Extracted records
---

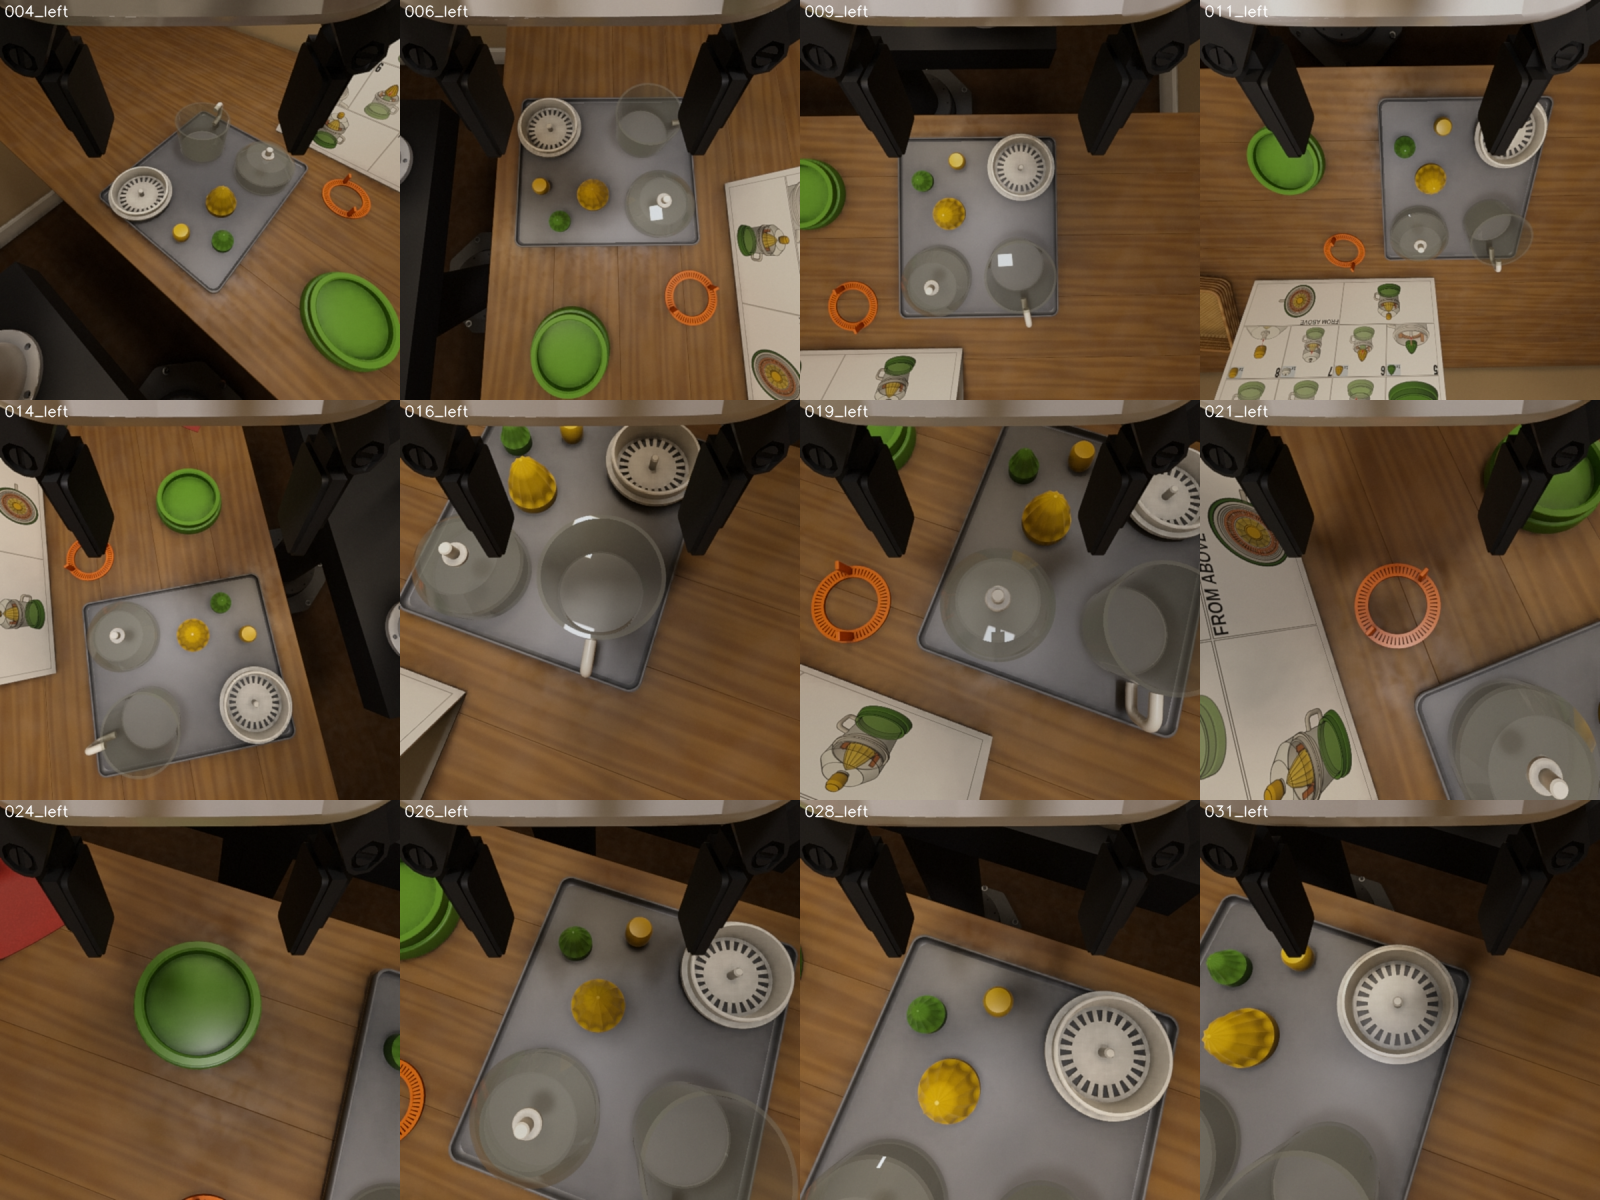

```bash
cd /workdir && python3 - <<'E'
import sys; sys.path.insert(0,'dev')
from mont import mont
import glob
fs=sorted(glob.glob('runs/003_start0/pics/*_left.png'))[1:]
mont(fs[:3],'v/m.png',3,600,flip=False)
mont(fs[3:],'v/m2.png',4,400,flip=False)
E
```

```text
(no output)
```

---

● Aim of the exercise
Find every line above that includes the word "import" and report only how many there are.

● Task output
3